NEW YORK (CNNMoney.com) -- After facing a $1.8 billion shortfall just six months ago, Virginia closed its fiscal 2010 budget with a $220 million budget surplus.
To get there, Virginia scaled back expenditures in several areas, including public education and state-employee compensation. But even that wasn't enough to put the state in the black: Better-than-expected individual and corporate income tax collections also helped.
"Through reducing spending and making tough choices we have closed historic budget shortfalls without tax increases, and run a surplus," said Virginia Gov. Bob McDonnell said in a statement. "This is a positive development for our state, but this continues to be a very tough economy."
While belt-tightening and cautious spending will continue -- officials are holding the 2011 budget to 2006 levels -- Virginia is planning to dole out some of the largesse. About $83 million of the unexpected surplus will go to boost state employee pay with a one-time 3% holiday bonus in December.
"Our state employees have worked without any increase in pay for nearly four years," McDonnell said. "State employees were successful in identifying more than $28 million in savings, and I thank them for their efforts and their dedication to our Commonwealth."

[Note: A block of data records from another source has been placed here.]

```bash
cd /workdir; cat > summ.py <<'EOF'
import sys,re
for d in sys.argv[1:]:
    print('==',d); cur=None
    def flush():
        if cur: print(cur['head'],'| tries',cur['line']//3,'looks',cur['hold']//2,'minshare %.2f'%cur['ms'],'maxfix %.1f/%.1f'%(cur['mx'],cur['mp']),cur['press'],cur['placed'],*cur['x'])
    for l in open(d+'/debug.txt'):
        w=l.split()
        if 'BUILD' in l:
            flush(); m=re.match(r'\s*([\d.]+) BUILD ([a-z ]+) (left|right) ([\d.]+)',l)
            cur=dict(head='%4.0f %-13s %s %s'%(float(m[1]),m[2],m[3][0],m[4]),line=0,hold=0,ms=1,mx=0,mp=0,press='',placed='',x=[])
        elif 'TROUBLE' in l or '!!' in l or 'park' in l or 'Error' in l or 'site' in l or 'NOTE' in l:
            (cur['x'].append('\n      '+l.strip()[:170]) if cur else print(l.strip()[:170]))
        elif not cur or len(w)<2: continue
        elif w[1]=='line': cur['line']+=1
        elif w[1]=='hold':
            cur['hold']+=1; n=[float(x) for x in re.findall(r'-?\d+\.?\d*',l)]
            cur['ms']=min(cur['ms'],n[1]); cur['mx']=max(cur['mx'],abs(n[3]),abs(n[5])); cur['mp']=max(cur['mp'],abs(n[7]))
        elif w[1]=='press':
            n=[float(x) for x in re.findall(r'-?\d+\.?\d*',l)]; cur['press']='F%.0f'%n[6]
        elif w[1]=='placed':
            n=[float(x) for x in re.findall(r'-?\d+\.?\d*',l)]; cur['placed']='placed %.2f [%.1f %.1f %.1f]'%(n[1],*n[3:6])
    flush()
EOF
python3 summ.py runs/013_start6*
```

The surplus will also award $18 million to the local school district and $22 million to Virginia's Water Quality Fund, which aims to clean up the Chesapeake Bay.
A portion of the money will also support the state's Transportation Trust Fund, and the remainder of the distribution will be determined in the coming weeks, state officials said.
Several other states, including West Virginia and Connecticut, are sharing similar good fortunes. But even they had to cut deep in order to end a grim year with some extra cash. The only states that didn't have to slash their budgets in fiscal 2010 were Montana and North Dakota, according to the Center on Budget and Policy Priorities.
The news is "a glimmer of positive: Things are getting worse, but at a slower pace," said Elizabeth McNichol, a senior fellow with the state fiscal project at the Center on Budget and Policy Priorities. "We haven't seen state revenues bounce back and turn a corner yet."